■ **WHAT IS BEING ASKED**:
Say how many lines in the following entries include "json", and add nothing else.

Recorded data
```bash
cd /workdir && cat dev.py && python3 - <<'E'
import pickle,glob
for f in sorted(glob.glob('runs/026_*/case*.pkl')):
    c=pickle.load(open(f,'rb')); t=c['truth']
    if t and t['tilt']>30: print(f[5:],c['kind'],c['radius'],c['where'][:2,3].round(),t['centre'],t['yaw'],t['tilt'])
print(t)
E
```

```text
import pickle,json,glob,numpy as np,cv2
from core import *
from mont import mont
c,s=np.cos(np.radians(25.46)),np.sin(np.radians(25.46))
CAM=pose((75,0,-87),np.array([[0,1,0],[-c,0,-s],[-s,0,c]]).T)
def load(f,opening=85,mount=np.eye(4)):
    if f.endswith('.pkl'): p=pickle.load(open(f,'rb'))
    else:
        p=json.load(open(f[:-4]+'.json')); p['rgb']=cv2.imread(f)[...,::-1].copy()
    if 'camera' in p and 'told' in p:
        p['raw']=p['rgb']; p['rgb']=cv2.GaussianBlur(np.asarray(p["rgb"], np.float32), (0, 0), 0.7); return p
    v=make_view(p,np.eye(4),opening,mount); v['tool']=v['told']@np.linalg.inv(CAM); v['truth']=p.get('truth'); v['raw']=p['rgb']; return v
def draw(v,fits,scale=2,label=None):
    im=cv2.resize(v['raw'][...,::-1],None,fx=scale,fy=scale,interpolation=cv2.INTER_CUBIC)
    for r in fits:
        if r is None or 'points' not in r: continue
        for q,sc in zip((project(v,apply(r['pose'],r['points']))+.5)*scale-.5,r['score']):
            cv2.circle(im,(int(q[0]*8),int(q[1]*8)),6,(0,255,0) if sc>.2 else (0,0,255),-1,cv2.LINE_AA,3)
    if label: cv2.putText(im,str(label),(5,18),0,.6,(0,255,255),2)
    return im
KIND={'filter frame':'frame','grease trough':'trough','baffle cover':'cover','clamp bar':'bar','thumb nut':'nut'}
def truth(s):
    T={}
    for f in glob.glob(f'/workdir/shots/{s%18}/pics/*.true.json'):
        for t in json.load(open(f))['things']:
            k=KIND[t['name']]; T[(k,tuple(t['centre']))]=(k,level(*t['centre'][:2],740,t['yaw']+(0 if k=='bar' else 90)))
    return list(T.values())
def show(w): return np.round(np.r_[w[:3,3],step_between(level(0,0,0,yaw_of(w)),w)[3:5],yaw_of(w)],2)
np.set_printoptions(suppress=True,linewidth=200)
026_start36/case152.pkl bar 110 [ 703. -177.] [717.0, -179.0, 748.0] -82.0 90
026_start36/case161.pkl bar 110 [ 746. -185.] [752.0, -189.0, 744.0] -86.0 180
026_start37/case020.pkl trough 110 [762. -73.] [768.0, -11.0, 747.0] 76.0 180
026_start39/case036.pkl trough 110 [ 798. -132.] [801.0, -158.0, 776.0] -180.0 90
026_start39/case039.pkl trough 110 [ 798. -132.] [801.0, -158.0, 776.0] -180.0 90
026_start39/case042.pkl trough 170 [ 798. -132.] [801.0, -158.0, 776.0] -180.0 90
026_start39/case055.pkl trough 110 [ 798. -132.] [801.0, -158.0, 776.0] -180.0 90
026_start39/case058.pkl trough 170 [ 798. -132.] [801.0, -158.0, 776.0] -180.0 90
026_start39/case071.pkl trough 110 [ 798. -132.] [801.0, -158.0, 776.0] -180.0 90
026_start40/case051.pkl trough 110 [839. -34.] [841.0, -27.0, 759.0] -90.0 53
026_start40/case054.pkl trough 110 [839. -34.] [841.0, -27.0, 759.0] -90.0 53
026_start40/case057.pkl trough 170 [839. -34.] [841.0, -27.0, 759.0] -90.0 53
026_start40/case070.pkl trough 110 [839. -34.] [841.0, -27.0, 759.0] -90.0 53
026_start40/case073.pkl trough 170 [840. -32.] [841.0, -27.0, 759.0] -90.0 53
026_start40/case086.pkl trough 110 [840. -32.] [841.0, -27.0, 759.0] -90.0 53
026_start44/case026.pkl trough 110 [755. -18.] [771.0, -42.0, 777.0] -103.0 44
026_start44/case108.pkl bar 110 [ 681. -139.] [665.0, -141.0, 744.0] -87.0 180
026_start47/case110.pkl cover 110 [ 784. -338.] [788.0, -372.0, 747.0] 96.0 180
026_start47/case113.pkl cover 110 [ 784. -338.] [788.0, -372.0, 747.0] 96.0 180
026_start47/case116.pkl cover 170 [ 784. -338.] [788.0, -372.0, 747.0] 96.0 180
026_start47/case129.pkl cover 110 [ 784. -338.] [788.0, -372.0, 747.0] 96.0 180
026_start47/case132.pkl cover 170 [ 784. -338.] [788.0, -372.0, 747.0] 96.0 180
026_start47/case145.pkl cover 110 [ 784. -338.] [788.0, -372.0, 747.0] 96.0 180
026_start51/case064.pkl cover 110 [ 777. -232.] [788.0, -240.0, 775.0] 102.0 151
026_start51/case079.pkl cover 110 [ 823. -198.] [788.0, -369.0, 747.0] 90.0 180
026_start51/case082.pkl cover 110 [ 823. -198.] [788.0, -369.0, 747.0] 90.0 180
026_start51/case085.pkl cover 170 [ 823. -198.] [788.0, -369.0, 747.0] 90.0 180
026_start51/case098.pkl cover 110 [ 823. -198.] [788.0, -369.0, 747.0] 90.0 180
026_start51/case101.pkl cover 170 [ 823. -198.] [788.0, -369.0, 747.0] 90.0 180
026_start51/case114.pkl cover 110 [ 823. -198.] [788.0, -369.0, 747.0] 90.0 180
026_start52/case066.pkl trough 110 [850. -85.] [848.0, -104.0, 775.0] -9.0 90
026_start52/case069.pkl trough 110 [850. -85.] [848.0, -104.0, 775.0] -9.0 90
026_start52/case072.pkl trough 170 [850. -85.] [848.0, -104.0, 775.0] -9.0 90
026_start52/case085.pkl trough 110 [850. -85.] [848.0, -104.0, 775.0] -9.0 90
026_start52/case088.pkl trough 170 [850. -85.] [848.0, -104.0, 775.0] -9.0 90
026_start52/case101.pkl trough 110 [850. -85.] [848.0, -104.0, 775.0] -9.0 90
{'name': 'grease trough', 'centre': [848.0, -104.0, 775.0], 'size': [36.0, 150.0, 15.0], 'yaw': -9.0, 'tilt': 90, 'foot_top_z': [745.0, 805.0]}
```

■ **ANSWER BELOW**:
4